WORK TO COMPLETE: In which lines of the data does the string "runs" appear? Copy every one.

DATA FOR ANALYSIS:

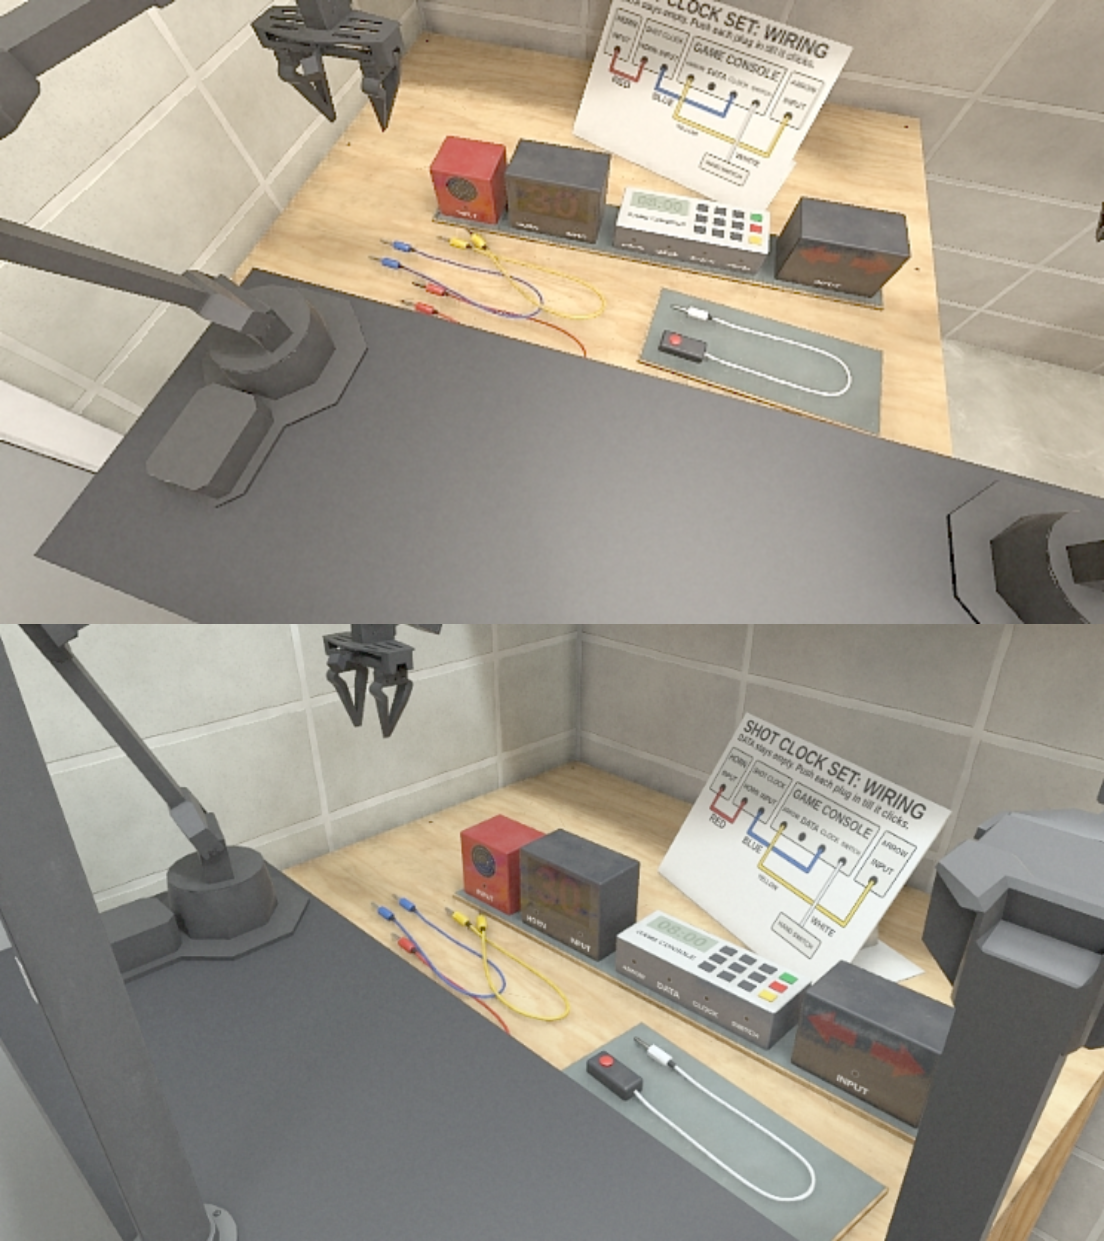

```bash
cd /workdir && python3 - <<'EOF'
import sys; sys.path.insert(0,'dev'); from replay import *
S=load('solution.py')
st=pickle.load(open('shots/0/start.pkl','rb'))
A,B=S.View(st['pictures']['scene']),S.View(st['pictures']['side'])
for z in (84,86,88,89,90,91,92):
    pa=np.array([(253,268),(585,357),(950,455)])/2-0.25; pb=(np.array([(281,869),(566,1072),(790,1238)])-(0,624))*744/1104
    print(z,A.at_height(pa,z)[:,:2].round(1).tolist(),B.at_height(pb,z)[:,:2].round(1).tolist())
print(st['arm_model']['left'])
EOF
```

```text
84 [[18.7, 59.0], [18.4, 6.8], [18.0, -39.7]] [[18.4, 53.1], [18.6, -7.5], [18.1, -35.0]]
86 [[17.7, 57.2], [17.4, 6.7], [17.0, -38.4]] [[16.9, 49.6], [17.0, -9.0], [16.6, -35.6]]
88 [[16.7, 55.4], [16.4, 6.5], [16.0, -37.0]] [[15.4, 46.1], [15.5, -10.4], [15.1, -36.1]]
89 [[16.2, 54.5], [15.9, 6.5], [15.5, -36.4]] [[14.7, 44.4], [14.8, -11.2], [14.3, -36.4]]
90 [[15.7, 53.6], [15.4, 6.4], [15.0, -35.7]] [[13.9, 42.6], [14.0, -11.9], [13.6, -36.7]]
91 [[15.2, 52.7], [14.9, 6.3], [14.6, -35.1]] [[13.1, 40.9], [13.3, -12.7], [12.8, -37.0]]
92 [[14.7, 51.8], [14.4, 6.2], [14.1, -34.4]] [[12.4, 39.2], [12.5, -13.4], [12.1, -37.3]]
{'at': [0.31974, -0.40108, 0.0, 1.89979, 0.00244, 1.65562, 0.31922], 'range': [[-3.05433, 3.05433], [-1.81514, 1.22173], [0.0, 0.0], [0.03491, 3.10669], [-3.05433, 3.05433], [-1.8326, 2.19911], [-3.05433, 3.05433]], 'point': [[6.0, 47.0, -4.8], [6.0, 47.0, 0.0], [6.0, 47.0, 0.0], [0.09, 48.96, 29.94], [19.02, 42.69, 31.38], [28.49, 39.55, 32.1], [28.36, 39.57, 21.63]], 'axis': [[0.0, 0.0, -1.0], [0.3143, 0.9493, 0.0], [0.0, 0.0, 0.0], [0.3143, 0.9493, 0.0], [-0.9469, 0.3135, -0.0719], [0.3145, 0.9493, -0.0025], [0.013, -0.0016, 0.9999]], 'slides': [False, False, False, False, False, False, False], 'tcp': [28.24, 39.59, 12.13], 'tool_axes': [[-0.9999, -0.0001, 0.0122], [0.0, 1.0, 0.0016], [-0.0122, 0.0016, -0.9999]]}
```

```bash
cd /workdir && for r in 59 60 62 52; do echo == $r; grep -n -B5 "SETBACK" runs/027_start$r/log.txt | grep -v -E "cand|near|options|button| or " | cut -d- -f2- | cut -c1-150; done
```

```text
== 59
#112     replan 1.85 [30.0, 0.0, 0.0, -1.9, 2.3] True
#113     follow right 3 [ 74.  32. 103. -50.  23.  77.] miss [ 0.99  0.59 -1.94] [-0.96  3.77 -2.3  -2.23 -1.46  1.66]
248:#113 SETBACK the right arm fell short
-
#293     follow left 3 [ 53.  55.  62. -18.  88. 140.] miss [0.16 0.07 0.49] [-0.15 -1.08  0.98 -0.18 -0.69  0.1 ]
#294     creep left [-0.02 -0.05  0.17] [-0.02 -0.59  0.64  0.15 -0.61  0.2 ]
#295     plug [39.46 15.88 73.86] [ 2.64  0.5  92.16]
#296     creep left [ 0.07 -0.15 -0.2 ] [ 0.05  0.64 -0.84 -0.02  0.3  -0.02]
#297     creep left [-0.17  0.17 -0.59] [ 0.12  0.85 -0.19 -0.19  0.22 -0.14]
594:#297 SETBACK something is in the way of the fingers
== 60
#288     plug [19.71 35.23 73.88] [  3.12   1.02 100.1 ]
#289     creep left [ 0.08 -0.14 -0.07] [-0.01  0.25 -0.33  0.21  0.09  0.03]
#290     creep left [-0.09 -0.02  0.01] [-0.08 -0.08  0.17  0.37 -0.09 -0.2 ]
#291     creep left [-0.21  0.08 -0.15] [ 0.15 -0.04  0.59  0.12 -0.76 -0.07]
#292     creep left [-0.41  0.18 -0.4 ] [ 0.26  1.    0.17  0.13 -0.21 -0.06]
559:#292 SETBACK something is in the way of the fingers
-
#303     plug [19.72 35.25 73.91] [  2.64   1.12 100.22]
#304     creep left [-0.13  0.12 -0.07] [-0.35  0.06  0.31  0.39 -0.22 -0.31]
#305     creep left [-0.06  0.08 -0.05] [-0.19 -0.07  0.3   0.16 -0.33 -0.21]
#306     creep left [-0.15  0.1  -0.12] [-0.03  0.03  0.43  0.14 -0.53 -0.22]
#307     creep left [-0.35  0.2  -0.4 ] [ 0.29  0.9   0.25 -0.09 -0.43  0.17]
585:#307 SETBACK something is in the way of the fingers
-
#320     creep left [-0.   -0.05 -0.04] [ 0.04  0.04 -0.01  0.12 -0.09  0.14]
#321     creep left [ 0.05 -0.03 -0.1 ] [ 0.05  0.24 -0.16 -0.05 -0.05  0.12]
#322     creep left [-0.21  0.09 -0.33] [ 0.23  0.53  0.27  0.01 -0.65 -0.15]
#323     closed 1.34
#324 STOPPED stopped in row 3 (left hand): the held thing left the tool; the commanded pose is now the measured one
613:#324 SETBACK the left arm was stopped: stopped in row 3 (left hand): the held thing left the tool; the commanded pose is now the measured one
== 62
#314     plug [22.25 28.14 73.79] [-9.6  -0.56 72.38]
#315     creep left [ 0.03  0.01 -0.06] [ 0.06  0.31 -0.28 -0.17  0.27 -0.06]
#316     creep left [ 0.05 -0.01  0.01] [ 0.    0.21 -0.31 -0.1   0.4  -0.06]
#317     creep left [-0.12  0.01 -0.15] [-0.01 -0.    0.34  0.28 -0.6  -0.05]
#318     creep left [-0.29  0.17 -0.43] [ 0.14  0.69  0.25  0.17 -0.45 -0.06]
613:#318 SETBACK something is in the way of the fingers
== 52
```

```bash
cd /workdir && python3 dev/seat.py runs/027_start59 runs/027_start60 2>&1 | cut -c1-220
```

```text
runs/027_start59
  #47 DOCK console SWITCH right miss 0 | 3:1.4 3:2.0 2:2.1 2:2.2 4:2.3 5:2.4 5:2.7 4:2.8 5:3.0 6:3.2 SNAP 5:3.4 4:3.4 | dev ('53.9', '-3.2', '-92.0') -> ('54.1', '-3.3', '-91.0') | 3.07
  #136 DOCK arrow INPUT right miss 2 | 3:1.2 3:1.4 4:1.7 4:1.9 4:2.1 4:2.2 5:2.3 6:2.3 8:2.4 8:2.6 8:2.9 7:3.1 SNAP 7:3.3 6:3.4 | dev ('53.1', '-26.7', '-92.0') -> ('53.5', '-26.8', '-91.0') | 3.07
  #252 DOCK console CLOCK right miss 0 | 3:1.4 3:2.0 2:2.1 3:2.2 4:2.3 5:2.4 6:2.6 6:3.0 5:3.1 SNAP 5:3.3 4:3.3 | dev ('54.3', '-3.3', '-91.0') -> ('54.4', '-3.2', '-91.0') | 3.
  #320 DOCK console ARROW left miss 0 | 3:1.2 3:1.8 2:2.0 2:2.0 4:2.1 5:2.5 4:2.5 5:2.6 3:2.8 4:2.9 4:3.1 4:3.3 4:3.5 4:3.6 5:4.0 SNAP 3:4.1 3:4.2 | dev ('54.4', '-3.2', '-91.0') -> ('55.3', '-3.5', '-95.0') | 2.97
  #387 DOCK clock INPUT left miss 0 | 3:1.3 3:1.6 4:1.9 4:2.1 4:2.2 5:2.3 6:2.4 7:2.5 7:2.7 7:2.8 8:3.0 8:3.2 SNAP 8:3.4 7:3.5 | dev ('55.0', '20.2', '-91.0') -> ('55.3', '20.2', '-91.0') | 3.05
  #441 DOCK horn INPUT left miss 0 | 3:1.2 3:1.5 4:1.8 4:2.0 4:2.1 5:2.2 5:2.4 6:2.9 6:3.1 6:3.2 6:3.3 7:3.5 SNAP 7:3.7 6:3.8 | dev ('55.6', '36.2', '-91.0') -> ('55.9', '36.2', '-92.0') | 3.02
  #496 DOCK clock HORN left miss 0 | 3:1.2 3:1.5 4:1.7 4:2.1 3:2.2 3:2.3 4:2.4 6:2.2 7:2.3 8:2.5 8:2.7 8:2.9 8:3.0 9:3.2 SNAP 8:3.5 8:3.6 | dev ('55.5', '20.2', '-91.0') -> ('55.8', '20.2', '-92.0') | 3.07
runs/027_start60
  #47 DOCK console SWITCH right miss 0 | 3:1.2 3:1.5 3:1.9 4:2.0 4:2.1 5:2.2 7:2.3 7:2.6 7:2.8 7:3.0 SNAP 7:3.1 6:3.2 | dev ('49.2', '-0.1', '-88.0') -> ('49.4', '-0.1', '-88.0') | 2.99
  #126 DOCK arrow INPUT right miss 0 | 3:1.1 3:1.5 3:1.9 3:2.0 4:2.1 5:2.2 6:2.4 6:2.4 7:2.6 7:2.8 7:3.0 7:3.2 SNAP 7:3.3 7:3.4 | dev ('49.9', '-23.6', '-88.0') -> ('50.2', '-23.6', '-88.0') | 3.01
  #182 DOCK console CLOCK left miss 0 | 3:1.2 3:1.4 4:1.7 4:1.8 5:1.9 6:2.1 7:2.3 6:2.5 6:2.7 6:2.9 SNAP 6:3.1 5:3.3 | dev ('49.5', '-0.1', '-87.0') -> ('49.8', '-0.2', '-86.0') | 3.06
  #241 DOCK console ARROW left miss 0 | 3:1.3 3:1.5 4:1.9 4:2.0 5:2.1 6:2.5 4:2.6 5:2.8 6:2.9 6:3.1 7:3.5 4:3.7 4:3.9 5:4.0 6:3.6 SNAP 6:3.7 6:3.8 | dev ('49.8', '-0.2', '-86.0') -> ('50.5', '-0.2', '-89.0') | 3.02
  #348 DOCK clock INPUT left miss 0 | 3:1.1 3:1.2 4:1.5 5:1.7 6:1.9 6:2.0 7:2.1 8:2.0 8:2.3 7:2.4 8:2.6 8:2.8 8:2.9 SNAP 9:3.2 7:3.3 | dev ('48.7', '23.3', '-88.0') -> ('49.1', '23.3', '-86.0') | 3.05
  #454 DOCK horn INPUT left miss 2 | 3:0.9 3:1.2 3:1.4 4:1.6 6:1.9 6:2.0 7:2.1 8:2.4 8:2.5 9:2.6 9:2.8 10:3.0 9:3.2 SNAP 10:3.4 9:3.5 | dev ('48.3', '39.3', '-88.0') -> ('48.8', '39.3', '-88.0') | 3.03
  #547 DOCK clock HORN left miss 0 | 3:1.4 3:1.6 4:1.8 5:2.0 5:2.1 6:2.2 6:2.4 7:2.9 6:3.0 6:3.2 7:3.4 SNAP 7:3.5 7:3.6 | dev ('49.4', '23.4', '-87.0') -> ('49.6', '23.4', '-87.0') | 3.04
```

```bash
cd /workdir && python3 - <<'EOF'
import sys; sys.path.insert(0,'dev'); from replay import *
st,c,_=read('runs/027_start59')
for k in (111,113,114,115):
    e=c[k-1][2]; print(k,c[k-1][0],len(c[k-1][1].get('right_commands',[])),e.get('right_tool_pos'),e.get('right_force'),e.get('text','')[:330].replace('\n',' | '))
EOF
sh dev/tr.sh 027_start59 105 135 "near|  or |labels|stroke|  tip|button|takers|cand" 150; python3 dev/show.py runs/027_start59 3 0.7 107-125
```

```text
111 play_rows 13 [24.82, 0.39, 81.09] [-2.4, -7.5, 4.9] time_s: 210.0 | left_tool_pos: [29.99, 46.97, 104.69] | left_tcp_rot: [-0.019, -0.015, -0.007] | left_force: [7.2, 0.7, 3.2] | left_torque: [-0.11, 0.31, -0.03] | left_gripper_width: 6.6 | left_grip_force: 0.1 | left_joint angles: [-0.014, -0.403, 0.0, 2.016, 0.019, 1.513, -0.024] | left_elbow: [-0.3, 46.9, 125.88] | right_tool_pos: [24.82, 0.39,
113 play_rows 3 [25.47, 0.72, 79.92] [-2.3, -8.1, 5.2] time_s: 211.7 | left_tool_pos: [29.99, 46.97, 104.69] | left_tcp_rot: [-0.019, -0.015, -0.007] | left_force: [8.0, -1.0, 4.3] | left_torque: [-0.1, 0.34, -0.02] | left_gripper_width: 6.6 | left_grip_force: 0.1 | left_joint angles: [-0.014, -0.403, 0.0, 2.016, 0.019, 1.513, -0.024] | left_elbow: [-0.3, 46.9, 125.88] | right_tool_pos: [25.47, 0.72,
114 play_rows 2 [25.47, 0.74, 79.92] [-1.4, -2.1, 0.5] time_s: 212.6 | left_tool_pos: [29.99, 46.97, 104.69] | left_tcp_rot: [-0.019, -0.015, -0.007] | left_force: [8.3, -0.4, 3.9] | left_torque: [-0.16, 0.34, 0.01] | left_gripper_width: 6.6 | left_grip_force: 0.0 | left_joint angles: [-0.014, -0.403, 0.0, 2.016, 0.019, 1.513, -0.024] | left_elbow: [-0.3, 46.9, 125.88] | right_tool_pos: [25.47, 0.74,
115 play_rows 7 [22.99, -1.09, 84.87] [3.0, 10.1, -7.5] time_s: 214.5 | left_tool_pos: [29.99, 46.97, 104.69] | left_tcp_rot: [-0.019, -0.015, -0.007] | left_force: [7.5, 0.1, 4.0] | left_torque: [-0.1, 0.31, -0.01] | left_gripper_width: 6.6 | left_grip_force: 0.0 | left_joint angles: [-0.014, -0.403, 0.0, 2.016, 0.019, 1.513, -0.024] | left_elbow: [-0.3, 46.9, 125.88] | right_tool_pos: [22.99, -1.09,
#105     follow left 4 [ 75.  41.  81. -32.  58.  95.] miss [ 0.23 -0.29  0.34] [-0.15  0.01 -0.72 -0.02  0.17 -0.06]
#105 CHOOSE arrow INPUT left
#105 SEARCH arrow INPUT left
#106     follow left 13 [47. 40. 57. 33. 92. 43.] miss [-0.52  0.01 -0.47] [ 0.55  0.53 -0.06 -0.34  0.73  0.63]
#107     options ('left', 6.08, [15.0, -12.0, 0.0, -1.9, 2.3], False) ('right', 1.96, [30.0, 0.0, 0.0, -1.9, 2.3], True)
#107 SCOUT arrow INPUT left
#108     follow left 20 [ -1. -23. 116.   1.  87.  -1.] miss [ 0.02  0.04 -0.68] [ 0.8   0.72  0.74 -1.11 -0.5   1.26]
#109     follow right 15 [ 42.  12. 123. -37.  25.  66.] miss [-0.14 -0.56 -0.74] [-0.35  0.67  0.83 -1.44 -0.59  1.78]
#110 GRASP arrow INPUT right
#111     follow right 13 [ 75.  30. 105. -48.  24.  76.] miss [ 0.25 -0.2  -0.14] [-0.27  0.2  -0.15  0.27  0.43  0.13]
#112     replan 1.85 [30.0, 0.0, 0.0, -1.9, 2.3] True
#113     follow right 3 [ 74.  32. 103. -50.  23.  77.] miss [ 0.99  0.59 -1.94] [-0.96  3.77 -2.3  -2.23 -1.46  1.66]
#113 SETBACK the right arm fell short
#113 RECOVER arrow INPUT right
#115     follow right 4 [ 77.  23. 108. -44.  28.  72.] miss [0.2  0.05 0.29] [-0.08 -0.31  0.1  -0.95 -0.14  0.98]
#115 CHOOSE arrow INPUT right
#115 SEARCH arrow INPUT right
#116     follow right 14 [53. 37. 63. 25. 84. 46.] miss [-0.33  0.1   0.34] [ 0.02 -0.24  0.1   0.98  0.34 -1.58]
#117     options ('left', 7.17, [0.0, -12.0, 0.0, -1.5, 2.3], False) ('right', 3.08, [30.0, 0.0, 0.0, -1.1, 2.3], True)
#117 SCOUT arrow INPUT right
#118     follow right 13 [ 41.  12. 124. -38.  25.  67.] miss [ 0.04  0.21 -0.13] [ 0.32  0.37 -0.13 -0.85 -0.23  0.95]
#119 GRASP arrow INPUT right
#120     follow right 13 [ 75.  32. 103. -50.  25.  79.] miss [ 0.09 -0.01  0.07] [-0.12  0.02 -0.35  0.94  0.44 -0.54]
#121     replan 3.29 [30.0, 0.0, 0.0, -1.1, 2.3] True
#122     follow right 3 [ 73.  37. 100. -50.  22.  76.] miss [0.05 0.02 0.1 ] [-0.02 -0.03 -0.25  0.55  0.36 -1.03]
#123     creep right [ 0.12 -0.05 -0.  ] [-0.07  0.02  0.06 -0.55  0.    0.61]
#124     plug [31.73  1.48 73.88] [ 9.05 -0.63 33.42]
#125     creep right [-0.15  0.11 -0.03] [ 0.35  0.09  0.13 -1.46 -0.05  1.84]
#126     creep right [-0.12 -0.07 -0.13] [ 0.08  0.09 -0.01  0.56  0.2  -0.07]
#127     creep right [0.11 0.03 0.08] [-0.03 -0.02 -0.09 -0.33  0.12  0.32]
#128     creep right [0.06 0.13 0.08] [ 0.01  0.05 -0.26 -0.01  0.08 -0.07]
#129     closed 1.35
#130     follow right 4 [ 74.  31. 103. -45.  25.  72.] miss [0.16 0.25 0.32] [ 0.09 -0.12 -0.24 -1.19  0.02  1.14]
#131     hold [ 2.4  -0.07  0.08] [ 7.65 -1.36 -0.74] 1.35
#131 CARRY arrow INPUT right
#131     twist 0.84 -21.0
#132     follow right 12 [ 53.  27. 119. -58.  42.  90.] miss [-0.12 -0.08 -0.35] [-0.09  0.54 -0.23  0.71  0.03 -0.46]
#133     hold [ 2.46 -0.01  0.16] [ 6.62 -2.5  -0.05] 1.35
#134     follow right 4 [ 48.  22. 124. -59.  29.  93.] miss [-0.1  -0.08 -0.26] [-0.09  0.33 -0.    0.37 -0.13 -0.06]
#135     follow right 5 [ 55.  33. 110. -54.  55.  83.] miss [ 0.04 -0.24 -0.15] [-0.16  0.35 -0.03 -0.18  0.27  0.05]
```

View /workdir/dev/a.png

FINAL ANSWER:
cd /workdir && for r in 59 60 62 52; do echo == $r; grep -n -B5 "SETBACK" runs/027_start$r/log.txt | grep -v -E "cand|near|options|button| or " | cut -d- -f2- | cut -c1-150; done
cd /workdir && python3 dev/seat.py runs/027_start59 runs/027_start60 2>&1 | cut -c1-220
runs/027_start59
runs/027_start60
st,c,_=read('runs/027_start59')
sh dev/tr.sh 027_start59 105 135 "near|  or |labels|stroke|  tip|button|takers|cand" 150; python3 dev/show.py runs/027_start59 3 0.7 107-125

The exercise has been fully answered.